President Obama giving shout outs to Muslims during the State of the Union.

He stands with his brothers in America.

EscapeVelocity said... 4

PS - Looks like Tunisia and Egypt heading for Islamist governments.

That is the beauty of the Bush Doctrine.

It allows a future, in which total war can be waged, when Muslims have direct control of their governments via democratic elections.

Zenster said... 5

EscapeVelocity: It allows a future, in which total war can be waged, when Muslims have direct control of their governments via democratic elections.

Excellent idea, but your hypothesis is merely proof that Republicans, too, can fall prey to the Law of Unintended Consequences™. There is no way possible that Bush 2.0 was either so visionary or unshackled from his Politically Correct Multicultural chains as to have foreseen one of the sole paths towards holding Islam ultimately accountable for itself.

That said, again, SMASHING IDEA. As in smashing Islam to smithereens once it no longer has its perpetual cringing excuse about ATM (A Tiny Minority) of non-state actors being responsible for hijacking their oh, so peaceful religion.

Once shari'a governments are in place throughout the MME (Muslim Middle East), all of them will have de facto declared Total War™ upon the West and be completely vulnerable to any military measure seen fit by Western powers.

As always, the old maxim applies:

BE VERY CAREFUL ABOUT WHAT YOU WISH FOR …

Hesperado said... 6

Apropos of Escape Velocity and Zenster above, it's not unreasonable to predict in the coming decades a domino effect of Muslim revolutions throughout the Dar-al-Islam, where the end product (after a few years of violent chaos, of course) will be quasi-Shabaabesque regimes of clear Islamic extremism (or what the MSM, slyly telegraphing the equivalency with right-wing Christians, likes to call "fundamentalism").

This will likely not be an overnight process, but a protracted and messy process.

Part of the messiness will be the amusing quandary this will cause the Leftists (Obama, Hillary, etc.) and the PC MCs (most Republicans): Whom do we support?
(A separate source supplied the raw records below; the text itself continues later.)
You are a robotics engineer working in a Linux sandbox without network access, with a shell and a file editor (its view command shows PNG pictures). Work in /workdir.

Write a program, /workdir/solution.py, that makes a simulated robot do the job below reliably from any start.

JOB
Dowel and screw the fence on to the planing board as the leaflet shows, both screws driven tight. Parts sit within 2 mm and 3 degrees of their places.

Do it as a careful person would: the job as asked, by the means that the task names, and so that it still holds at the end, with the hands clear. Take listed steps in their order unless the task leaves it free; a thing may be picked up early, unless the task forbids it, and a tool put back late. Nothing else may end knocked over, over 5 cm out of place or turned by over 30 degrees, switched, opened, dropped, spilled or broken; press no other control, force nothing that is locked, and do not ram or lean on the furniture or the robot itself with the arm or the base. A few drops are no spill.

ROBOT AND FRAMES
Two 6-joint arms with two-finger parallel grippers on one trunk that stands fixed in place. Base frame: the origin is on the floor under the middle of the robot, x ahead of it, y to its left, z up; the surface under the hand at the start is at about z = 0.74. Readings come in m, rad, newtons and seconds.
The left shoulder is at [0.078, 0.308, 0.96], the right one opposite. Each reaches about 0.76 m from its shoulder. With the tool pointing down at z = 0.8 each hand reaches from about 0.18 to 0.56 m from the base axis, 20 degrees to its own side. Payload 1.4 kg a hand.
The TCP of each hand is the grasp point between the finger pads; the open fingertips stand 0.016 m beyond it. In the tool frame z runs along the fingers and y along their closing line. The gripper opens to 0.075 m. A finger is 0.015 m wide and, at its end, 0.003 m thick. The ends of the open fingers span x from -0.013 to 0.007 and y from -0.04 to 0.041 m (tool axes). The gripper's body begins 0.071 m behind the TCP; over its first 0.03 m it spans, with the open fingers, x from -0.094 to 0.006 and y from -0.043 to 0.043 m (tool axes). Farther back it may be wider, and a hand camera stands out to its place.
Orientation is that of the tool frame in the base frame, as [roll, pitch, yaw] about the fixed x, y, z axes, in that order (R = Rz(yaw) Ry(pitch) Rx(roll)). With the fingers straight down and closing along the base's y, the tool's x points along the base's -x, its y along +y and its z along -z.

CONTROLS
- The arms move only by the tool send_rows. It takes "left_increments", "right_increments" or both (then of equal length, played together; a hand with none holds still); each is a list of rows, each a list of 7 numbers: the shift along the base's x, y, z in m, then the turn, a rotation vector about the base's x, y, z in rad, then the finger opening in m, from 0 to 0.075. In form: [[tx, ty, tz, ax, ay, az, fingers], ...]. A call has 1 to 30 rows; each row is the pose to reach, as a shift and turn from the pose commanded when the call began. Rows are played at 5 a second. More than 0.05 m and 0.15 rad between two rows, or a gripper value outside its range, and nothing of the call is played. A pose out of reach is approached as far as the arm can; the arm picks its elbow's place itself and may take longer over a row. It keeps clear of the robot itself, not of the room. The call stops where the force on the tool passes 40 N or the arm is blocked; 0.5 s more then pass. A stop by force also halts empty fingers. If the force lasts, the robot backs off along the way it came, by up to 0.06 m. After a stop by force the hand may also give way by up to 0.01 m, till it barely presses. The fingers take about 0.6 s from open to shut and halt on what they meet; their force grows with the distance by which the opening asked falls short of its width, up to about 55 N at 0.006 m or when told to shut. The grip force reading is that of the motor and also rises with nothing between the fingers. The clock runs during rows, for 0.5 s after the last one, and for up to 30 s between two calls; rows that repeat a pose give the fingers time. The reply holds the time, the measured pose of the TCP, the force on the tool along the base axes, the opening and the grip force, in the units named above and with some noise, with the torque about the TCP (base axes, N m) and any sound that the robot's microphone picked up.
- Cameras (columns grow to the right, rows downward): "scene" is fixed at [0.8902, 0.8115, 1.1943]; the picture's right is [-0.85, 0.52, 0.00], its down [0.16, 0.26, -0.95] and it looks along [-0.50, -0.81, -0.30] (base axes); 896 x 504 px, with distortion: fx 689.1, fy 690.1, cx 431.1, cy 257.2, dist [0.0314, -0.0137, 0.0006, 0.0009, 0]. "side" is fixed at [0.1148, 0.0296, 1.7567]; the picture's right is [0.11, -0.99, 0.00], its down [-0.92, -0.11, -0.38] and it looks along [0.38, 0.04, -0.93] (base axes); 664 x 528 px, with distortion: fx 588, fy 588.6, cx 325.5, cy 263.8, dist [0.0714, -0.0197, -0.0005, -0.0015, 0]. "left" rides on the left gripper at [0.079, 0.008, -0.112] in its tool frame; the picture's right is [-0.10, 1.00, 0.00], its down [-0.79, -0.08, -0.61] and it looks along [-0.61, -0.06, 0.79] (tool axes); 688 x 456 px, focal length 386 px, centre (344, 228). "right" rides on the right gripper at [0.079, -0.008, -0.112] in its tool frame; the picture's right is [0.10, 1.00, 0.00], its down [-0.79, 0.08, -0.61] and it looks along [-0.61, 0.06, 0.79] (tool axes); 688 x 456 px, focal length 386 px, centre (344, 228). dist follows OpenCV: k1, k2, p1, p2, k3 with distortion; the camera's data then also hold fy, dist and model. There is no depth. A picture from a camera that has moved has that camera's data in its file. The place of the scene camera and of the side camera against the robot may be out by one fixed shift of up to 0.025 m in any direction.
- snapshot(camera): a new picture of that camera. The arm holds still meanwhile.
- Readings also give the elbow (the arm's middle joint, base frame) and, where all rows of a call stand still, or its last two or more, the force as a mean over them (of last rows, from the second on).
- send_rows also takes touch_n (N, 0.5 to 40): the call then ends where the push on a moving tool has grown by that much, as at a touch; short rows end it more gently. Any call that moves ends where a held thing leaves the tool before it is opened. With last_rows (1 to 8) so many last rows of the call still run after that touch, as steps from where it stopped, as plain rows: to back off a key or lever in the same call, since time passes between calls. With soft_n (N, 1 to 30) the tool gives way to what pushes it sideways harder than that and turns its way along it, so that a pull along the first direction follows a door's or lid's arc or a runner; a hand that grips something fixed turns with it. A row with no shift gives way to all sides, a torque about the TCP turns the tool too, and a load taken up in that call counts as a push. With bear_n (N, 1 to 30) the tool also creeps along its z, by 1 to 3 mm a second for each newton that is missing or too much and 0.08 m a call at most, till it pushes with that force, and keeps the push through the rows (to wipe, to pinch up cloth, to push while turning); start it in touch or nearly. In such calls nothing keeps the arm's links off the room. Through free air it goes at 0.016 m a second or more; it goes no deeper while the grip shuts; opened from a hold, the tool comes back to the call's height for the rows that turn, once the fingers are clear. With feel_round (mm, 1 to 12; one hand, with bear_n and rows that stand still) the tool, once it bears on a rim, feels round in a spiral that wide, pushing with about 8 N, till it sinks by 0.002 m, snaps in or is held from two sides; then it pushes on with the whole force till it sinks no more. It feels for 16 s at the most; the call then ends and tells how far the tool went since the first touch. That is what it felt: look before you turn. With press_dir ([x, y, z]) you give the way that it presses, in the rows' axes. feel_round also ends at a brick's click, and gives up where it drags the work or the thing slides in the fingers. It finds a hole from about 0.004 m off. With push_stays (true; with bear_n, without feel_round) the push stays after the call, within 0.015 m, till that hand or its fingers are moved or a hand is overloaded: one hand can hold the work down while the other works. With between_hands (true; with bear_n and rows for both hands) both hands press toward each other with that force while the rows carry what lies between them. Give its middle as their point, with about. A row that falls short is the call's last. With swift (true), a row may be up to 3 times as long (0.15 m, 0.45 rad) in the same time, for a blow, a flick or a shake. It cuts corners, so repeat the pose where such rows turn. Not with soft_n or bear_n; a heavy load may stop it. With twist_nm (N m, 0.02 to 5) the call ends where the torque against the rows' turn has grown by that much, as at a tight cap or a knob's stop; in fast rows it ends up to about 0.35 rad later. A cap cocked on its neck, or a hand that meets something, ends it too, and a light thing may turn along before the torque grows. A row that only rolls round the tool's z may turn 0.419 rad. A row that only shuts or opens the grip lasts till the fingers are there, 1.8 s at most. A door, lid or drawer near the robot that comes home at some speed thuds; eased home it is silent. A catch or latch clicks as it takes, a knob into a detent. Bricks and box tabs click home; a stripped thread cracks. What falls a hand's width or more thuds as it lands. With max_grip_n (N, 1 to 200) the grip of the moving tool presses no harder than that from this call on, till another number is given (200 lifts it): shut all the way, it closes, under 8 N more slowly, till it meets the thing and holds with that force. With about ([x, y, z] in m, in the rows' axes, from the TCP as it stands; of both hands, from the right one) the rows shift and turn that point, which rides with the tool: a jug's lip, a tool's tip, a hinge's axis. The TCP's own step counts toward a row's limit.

The officially torturing repressive Egyptian regime who is nevertheless our "staunch ally" whom we send billions of dollars to annually? Or the masses of "the Muslim People" agitating for "freedom"? Both are "Muslim", so if Obama is "pro-Muslim" how does he choose?

Sooner or later, this process will bring into sharper relief the amusing dilemma:

1) support the official government in question, which is dictatorial, oppressive, tortures dissidents, but represents by degree an "Islam Lite" we PC MCs can more or less comfortably call "moderate Islam";

or

2) support seemingly "democratic" masses of "the people" demonstrating and rioting like the good old 60s for "freedom", who also represent Islam but of a "fundamentalist" flavor of outrageously anti-liberal policies that is supposed to reflect only a small minority.

The strain of this dilemma will not be felt quickly: it has to exert tons of pressure per square inch over a long period of time to get through the thick titanium obtuseness of the PC MC paradigm. But over time, and given the metastatic volatility of the diseased Islamic demos (which will also include increased and worse terror attacks within the West), I'm confident it will eventually yield useful effects toward the long-range goal of dismantling that paradigm.

The Hesperado

Baron Bodissey said... 7

Hesperado --

Excellent analysis. Zenster and I were just discussing this topic via email, and your description is as pithy a summary as any.

Hesperado said... 8

Thanks Baron, I was trying to get all the variabilities of the problem in without being too wordy or extraneous (habits of mine I wrestle with).